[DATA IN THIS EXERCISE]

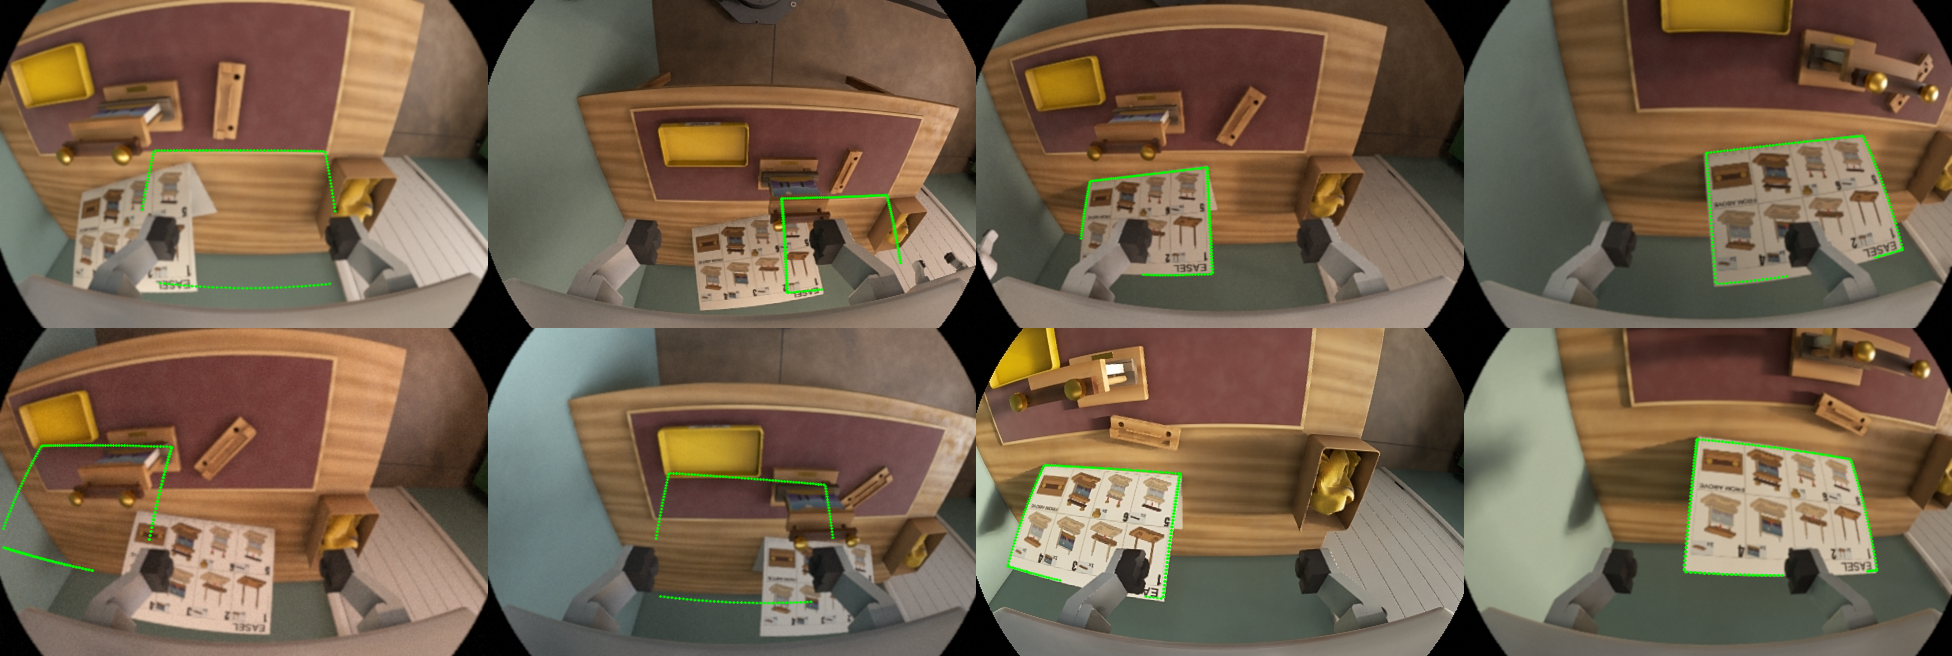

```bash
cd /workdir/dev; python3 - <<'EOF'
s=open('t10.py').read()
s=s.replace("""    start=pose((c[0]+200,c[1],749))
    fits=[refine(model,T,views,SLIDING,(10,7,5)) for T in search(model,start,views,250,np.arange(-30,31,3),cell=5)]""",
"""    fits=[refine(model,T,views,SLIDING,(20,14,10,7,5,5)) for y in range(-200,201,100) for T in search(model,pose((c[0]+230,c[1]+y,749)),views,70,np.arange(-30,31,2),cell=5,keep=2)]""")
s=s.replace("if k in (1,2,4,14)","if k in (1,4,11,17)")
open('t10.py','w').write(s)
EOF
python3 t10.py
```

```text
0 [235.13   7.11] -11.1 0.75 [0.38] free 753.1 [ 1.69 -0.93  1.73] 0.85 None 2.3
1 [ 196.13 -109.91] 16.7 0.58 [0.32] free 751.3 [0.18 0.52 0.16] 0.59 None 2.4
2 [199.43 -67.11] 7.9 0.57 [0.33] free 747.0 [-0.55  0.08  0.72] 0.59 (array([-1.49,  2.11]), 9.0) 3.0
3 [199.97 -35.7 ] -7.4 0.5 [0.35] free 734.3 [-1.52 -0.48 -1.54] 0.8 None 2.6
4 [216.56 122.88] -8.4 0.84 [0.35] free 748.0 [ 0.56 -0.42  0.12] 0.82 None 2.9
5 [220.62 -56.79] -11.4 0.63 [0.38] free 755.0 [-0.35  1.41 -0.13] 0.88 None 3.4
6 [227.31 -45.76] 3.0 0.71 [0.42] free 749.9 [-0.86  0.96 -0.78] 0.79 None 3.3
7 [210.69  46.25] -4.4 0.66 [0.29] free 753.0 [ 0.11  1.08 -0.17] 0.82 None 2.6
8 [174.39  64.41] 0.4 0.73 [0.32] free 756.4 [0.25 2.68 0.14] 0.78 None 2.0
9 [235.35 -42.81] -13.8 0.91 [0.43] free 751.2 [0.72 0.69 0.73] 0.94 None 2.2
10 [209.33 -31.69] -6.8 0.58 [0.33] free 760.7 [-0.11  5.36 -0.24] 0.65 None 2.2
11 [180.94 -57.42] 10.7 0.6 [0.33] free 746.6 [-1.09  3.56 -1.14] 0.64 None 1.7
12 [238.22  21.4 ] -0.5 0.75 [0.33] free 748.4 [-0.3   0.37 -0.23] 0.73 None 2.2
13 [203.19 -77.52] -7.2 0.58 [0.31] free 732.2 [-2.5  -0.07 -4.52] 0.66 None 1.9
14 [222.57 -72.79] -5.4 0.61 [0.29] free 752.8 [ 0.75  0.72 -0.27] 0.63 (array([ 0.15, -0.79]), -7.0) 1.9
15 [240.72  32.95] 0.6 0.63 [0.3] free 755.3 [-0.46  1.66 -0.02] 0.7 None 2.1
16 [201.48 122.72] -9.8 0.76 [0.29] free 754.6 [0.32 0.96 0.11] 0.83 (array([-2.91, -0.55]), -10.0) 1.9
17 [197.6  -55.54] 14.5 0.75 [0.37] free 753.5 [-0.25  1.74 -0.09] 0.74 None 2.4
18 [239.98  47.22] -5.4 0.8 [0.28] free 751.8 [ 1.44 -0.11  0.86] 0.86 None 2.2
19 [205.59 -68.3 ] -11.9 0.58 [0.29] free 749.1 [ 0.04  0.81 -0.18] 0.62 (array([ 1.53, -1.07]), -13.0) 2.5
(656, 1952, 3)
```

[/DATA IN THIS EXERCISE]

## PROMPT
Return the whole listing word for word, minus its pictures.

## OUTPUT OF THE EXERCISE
```bash
cd /workdir/dev; python3 - <<'EOF'
s=open('t10.py').read()
s=s.replace("""    start=pose((c[0]+200,c[1],749))
    fits=[refine(model,T,views,SLIDING,(10,7,5)) for T in search(model,start,views,250,np.arange(-30,31,3),cell=5)]""",
"""    fits=[refine(model,T,views,SLIDING,(20,14,10,7,5,5)) for y in range(-200,201,100) for T in search(model,pose((c[0]+230,c[1]+y,749)),views,70,np.arange(-30,31,2),cell=5,keep=2)]""")
s=s.replace("if k in (1,2,4,14)","if k in (1,4,11,17)")
open('t10.py','w').write(s)
EOF
python3 t10.py
```

```text
0 [235.13   7.11] -11.1 0.75 [0.38] free 753.1 [ 1.69 -0.93  1.73] 0.85 None 2.3
1 [ 196.13 -109.91] 16.7 0.58 [0.32] free 751.3 [0.18 0.52 0.16] 0.59 None 2.4
2 [199.43 -67.11] 7.9 0.57 [0.33] free 747.0 [-0.55  0.08  0.72] 0.59 (array([-1.49,  2.11]), 9.0) 3.0
3 [199.97 -35.7 ] -7.4 0.5 [0.35] free 734.3 [-1.52 -0.48 -1.54] 0.8 None 2.6
4 [216.56 122.88] -8.4 0.84 [0.35] free 748.0 [ 0.56 -0.42  0.12] 0.82 None 2.9
5 [220.62 -56.79] -11.4 0.63 [0.38] free 755.0 [-0.35  1.41 -0.13] 0.88 None 3.4
6 [227.31 -45.76] 3.0 0.71 [0.42] free 749.9 [-0.86  0.96 -0.78] 0.79 None 3.3
7 [210.69  46.25] -4.4 0.66 [0.29] free 753.0 [ 0.11  1.08 -0.17] 0.82 None 2.6
8 [174.39  64.41] 0.4 0.73 [0.32] free 756.4 [0.25 2.68 0.14] 0.78 None 2.0
9 [235.35 -42.81] -13.8 0.91 [0.43] free 751.2 [0.72 0.69 0.73] 0.94 None 2.2
10 [209.33 -31.69] -6.8 0.58 [0.33] free 760.7 [-0.11  5.36 -0.24] 0.65 None 2.2
11 [180.94 -57.42] 10.7 0.6 [0.33] free 746.6 [-1.09  3.56 -1.14] 0.64 None 1.7
12 [238.22  21.4 ] -0.5 0.75 [0.33] free 748.4 [-0.3   0.37 -0.23] 0.73 None 2.2
13 [203.19 -77.52] -7.2 0.58 [0.31] free 732.2 [-2.5  -0.07 -4.52] 0.66 None 1.9
14 [222.57 -72.79] -5.4 0.61 [0.29] free 752.8 [ 0.75  0.72 -0.27] 0.63 (array([ 0.15, -0.79]), -7.0) 1.9
15 [240.72  32.95] 0.6 0.63 [0.3] free 755.3 [-0.46  1.66 -0.02] 0.7 None 2.1
16 [201.48 122.72] -9.8 0.76 [0.29] free 754.6 [0.32 0.96 0.11] 0.83 (array([-2.91, -0.55]), -10.0) 1.9
17 [197.6  -55.54] 14.5 0.75 [0.37] free 753.5 [-0.25  1.74 -0.09] 0.74 None 2.4
18 [239.98  47.22] -5.4 0.8 [0.28] free 751.8 [ 1.44 -0.11  0.86] 0.86 None 2.2
19 [205.59 -68.3 ] -11.9 0.58 [0.29] free 749.1 [ 0.04  0.81 -0.18] 0.62 (array([ 1.53, -1.07]), -13.0) 2.5
(656, 1952, 3)
```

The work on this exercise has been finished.